Une « pathologie » politique

En avril 2011, dans le cadre du débat « Les politiques ont-ils perdu le sens moral ? » organisé par Témoignage Chrétien, Laurence Vichnievsky apportait sa contribution au débat.
Retrouvez ci-dessous cette tribune.

Les politiques ont-ils perdu le sens moral ? Les électeurs se posent en tout cas la question et la réponse est souvent l’abstention ou le vote FN, alors que ce parti n’a brillé, ni par sa probité, ni par sa compétence les rares fois où il a été aux commandes locales.

Le sens moral en politique est pour moi le souci permanent de l’intérêt général et la préservation des équilibres dans le respect d’autrui et de la règle.

La nature humaine est complexe, les cultures sont diverses ; aussi le discours politique qui consiste à émettre de manière récurrente des propositions simplistes empreintes de démagogie ou des promesses irréalistes m’apparaît aussi vain que dépourvu de sens moral.

Le « gouvernement de la cité » mérite mieux de la part de ceux qui prétendent y accéder. Il mérite un contenu élaboré à partir de la parole de chacun, libéré de la pression d’intérêts catégoriels et tourné vers un objectif : celui de vivre ensemble, en répondant aux besoins du présent, sans compromettre la capacité des générations futures à satisfaire les leurs, avec une priorité en direction des démunis.

Comme magistrate, j’ai connu la « pathologie » de l’action politique affectant des partis de droite et de gauche. Les uns et les autres ont été, par le fait de quelques acteurs qui déshonorent la vie publique de notre pays, impliqués dans des affaires de corruption.

Cela ne signifie pas que toutes les composantes de cette classe politique sont malades de pouvoir, d’argent et que leurs programmes respectifs se valent, loin s’en faut !

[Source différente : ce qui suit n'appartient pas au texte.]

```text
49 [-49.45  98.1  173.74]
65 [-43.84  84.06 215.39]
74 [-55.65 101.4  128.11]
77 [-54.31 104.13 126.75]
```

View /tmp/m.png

La majorité de ceux qui s’engagent en politique sont sincères et portent des projets de société qu’ils pensent bénéfiques à la collectivité.

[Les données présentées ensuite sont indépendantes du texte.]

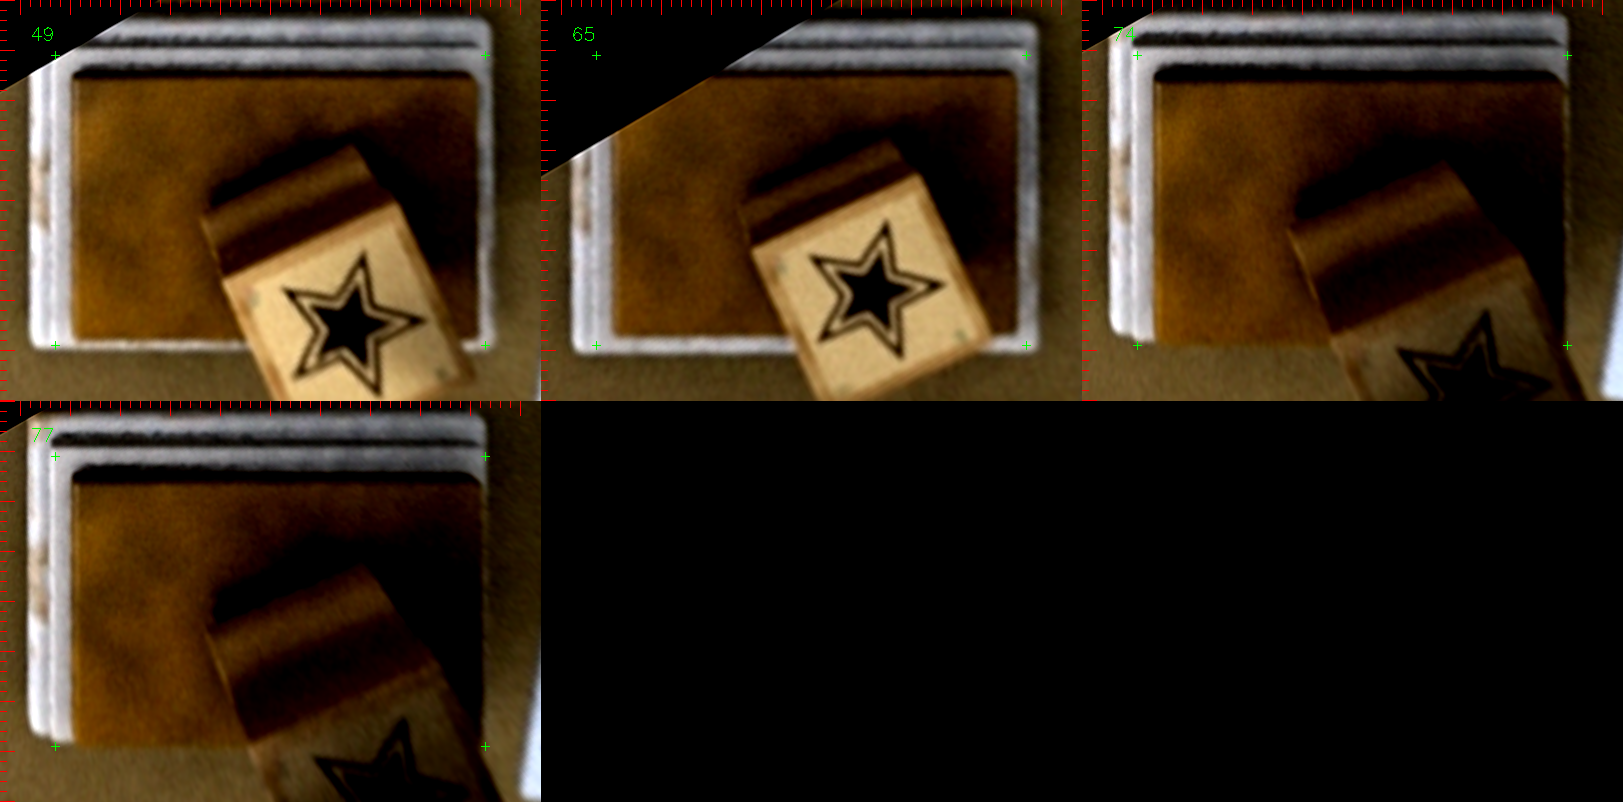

Si nous nous sommes mutuellement choisis avec Europe Écologie-Les Verts, c’est que l’écologie politique portée par ce mouvement n’est pas un simple programme pour amoureux de la nature comme beaucoup le croient encore mais un projet de société global, concret, qui correspond à mes valeurs.

Au-delà de notre devise républicaine « liberté, égalité, fraternité » qui m’est chère, je souhaite un autre modèle de développement que le nôtre.

Nous pouvons tous faire le constat que notre modèle de croissance n’est pas la panacée : il n’assure pas le plein emploi, il n’évite pas la pauvreté qui s’étend, il épuise la planète et les hommes, en leur faisant courir des risques immenses.

Je souhaite pour ma part une approche sociale et qualitative de l’économie, une remise en question de notre manière de produire et de consommer. Je préfère l’économie réelle au capitalisme financier, le long terme au court terme. Je ne veux plus de l’argent roi et je veux transmettre d’autres valeurs à mes enfants dont l’avenir me préoccupe.

Europe écologie-Les Verts, dont la structure diverse – élus, associatifs, société civile – m’a séduite, répond largement à ces aspirations et me paraît avoir gardé à ce jour son sens moral.

Pour que ce mouvement ne le perde pas et pour aider les vieux partis à le retrouver, il me semble indispensable que les états – majors mettent de l’ordre dans leurs rangs et fassent cesser les pratiques- notamment clientélistes- qui nuisent à l’image de la classe politique toute entière.

Si les directions des partis ne répondent pas à cette exigence démocratique, il appartiendra aux électeurs de les interpeller par leur vote.

Bien sûr la loi est là pour sanctionner les abus les plus graves mais le droit et la morale sont distincts ; l’éthique n’est pas consacrée par les textes et les conflits d’intérêt ne tombent pas tous sous le coup de la loi pénale.

Les pratiques clientélistes, les réseaux d’influence ne constituent pas nécessairement des infractions et sont pourtant condamnables au plan politique.

Respecter la séparation des pouvoirs, limiter strictement le cumul des mandats, éviter la professionnalisation de l’action politique, ne pas mélanger les intérêts économiques de quelques acteurs et ceux de la nation ou les siens propres, préserver l’indépendance des médias, sont autant de moyens de nous mettre tous à l’abri mais rien ne remplacera à mon sens les limites que chacun doit, de lui-même, s’imposer.